A partir del encuentro-irrupción que provoca el hombre
en el mundo del almacenero con esas manos que “quisiera no haber visto del hombre (p. 1)”, se inicia un relato
para justificar y ocultar un error, tomando la idea -de José Luis Coy- de un narrador
que despliega su historia como un proceso de autojustificación ante su
predicción errada, su lectura equivoca de ese signo mudo que es el hombre, largo y curvado como un signo de interrogación,
ser sin rostro “una mano variable
que no correspondía a ninguna cara, a ningún par de ojos que insinuaran hacerse
cargo y deducir (p. 2)”. Esas manos
variables del hombre tienen más importancia que la cara; ese pedazo enfermo del
cuerpo constituye una metonimia del hombre y también de la culpa y del recuerdo
de un error. Aquél hombre apartado de todos, conduce al almacenero, al pueblo entero
y al lector, a creer que la muchacha, (esa que irrumpe sensual, provocativa,
inalcanzable, eróticamente fraccionada, ante el narrador, “No puedo saber si la había visto antes o si la descubrí en aquel momento,
apoyada en el marco de la puerta: un pedazo de pollera, un zapato (p. 9)”;
“Ahora ella se había colocado de pie frente a la puerta del almacén, mirando
hacia afuera, con las piernas firmes y las manos siempre enguantadas, blancas,
unidas sobre la cadera (p. 11)”[9]
), es la amante del hombre (por eso la Reina trata como “A esa putita, perdóneme, no sé qué le haría.
(p. 19)”); para, finalmente, descubrir, en las cartas que es la hija del
hombre con otra mujer ya muerta “aquel
amansado rencor que llevaba en los ojos y que había nacido, no sólo de la
pérdida de la salud, de un tipo de vida, de una mujer (p. 6)”; y “estuvo, mientras
miraba, evocando nombres antiguos, de desteñida obscenidad, nombres que había
inventado mucho tiempo atrás para una mujer que ya no existía (p. 21)”; “Heredó un dinero de la madre y tuvo el
capricho de gastarlo en esto, en curarme. (p. 26)”[10].
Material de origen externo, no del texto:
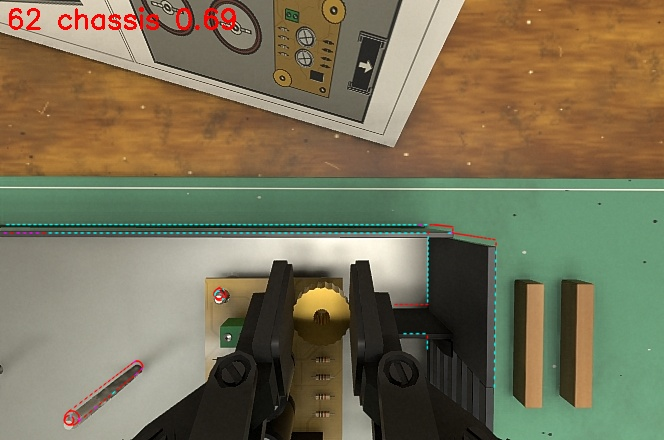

Esas cartas que ha ocultado en el fondo de un cajón significan el fin del
enigma sobre el triángulo, por eso la actitud de suspensión la verdad. El acto de retener esas cartas
plantea el deseo de mantener activo el relato, pues mientras que no se sepa la verdad se
podrá mentir e inventar una historia[11].
El descubrimiento resulta, ni más ni
menos, que la inminente muerte del hombre y del relato.
Aquella revelación empieza a clausurar el relato; expone
la verdad que obtura la posibilidad
de seguir inventando, niega el poder creativo del narrador y los suyos (el
enfermero, la mucama y los habitantes del pueblo). El silencio del hombre es la
materia prima, el vacío necesario -propicio- para llenar con chismes e
imaginaciones, pero al ser revelada, el narrador comparte con el lector el
fracaso de su predicción y lo único que queda es comenzar a cerrar el relato.
Esas habladurías que teje y desteje, descubre y cubre (movimiento que, además
del narrador, la muchacha lleva adelante con la sábana que cubre al cadáver de
su padre, quizás el único acto que los une) van llegando a su fin. Pues ya no
hay lugar para la imaginación –la escritura- con la que el almacenero ha creado
un cosmos en tensión o para ese chisme que ha funciona como principio constructivo
y motor creador de la historia “La
muchacha resurgió en los chismes del enfermero (p. 25)”.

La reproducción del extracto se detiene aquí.